Freeman v. State

773 So. 2d 110 (2000)

Dennis J. FREEMAN, Appellant,
v.
STATE of Florida, Appellee.

No. 5D00-1795.

District Court of Appeal of Florida, Fifth District.

December 15, 2000.

Dennis J. Freeman, Milton, pro se.

No Appearance for Appellee.

W. SHARP, J.

Freeman Appeals from the denial of his motion filed pursuant to Florida Rule of Criminal Procedure 3.850, in which he sought collateral relief from his conviction and sentence of 40 years in prison, as an habitual offender. He sought to vacate his 1987 habitual offender sentence on two grounds: 1() he was improperly habitualized for two offenses arising out of the same criminal episode; and 2() his sentence is illegal because it exceeds the statutory maximum penalty for the offenses. Crews v. State, 567 So. 2d 552 (Fla. 5th DCA 1990); Taylor v. State, 558 So. 2d 1092 (Fla. 5th DCA 1990).

The trial court granted an evidentiary hearing on both grounds. The state conceded it had relied on two prior felonies contained in the same judgment of conviction to sentence Freeman as an habitual offender under section 775.084(1)(a). The trial court granted Freeman relief on the first ground and resentenced him to thirty years in prison as an habitual offender under section 775.084(1)(a)1, but it denied relief on the second ground.

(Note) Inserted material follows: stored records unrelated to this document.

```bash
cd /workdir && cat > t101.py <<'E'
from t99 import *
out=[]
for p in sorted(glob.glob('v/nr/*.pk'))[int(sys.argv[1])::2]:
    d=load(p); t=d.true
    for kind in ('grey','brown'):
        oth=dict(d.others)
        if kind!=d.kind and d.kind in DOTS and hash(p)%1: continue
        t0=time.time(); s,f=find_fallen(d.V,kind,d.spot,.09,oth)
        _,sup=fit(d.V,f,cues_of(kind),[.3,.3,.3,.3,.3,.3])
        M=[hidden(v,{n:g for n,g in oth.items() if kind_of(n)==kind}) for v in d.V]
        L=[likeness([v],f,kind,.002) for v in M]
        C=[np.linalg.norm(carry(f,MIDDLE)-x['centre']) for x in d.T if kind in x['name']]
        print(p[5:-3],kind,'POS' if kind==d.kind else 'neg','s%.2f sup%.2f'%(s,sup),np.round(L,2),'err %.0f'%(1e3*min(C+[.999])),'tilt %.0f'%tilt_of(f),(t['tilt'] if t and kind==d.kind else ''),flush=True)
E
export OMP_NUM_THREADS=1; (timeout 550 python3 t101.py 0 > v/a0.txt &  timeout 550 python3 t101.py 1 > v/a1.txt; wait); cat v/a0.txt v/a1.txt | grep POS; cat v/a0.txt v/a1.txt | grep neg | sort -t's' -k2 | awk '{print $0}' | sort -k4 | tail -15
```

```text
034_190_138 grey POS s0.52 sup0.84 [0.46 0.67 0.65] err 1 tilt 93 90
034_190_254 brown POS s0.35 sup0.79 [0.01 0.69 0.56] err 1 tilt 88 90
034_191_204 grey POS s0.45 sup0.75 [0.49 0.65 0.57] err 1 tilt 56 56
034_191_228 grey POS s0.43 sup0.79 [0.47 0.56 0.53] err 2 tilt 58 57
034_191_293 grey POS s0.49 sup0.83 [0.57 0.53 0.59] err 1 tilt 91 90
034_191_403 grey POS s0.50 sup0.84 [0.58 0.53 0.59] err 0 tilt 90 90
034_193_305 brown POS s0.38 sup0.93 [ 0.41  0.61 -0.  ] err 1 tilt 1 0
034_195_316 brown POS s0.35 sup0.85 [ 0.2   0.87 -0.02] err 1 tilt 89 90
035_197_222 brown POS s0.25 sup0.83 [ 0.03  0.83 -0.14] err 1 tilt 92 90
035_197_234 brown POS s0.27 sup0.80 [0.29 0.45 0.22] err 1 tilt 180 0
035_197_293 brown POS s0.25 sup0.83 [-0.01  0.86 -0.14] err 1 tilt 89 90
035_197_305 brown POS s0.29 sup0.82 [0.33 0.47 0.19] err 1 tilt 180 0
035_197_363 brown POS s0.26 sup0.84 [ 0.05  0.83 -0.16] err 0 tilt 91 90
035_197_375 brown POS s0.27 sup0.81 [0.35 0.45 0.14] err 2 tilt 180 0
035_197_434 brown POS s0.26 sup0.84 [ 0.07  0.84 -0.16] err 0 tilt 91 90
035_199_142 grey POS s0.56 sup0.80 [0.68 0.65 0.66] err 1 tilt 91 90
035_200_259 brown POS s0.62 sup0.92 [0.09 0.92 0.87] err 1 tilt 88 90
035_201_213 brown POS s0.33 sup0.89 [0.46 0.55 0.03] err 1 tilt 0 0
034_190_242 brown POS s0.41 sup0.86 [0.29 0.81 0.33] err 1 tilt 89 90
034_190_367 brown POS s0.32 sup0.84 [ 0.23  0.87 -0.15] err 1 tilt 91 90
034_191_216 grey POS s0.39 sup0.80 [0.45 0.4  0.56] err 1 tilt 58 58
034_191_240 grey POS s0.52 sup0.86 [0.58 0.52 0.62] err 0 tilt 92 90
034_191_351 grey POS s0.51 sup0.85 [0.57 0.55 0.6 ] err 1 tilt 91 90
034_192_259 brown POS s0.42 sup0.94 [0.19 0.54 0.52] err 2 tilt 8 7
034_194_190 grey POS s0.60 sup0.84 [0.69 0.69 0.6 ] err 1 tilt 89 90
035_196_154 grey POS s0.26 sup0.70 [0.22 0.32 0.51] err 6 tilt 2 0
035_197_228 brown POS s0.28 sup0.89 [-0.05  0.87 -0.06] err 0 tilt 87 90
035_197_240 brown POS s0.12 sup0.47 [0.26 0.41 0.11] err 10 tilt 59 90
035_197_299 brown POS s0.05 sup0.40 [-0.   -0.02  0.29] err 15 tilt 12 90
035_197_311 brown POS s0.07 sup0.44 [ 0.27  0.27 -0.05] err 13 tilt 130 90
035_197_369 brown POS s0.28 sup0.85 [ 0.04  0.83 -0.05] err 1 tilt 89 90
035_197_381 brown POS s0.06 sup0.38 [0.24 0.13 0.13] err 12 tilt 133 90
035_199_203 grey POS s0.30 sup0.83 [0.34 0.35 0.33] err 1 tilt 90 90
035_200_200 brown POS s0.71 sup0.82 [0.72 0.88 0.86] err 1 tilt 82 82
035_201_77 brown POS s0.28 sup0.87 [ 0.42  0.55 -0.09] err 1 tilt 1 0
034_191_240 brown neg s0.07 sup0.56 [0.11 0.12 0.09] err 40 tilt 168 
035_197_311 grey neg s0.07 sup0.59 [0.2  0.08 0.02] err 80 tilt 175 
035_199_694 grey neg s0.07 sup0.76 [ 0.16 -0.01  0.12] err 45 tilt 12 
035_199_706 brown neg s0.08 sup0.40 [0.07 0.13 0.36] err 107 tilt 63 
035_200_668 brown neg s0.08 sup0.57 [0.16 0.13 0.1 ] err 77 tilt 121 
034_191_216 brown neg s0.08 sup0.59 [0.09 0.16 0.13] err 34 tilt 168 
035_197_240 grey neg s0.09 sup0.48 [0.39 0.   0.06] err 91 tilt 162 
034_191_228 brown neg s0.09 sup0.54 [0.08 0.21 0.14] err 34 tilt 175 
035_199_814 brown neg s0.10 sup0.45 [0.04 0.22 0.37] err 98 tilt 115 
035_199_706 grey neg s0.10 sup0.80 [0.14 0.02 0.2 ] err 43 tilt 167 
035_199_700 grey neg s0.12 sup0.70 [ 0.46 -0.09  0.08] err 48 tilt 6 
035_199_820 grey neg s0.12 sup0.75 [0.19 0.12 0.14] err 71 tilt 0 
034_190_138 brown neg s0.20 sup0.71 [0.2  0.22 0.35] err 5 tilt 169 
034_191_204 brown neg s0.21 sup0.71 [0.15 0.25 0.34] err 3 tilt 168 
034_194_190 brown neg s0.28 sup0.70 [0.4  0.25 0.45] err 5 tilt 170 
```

We affirm. The second ground was raised in a prior motion dated May 4, 1992. *111 It was denied by the trial court in an order dated July 20, 1992, citing State v. Barnes, 595 So. 2d 22 (Fla.1992). This court affirmed.[1] The order denying Freeman's post-conviction motion in this proceeding attached to it the order dated July 20, 1992, which establishes this ground was previously raised and ruled upon on the merits. Thus that ground is improperly raised again, and is successive. See Fla. R.Crim. P. 3.850(f); Greene v. State, 716 So. 2d 279 (Fla. 5th DCA 1998).

AFFIRMED.

HARRIS and GRIFFIN, JJ., concur.

NOTES

[1] Freeman v. State, 605 So. 2d 88 (Fla. 5th DCA 1992).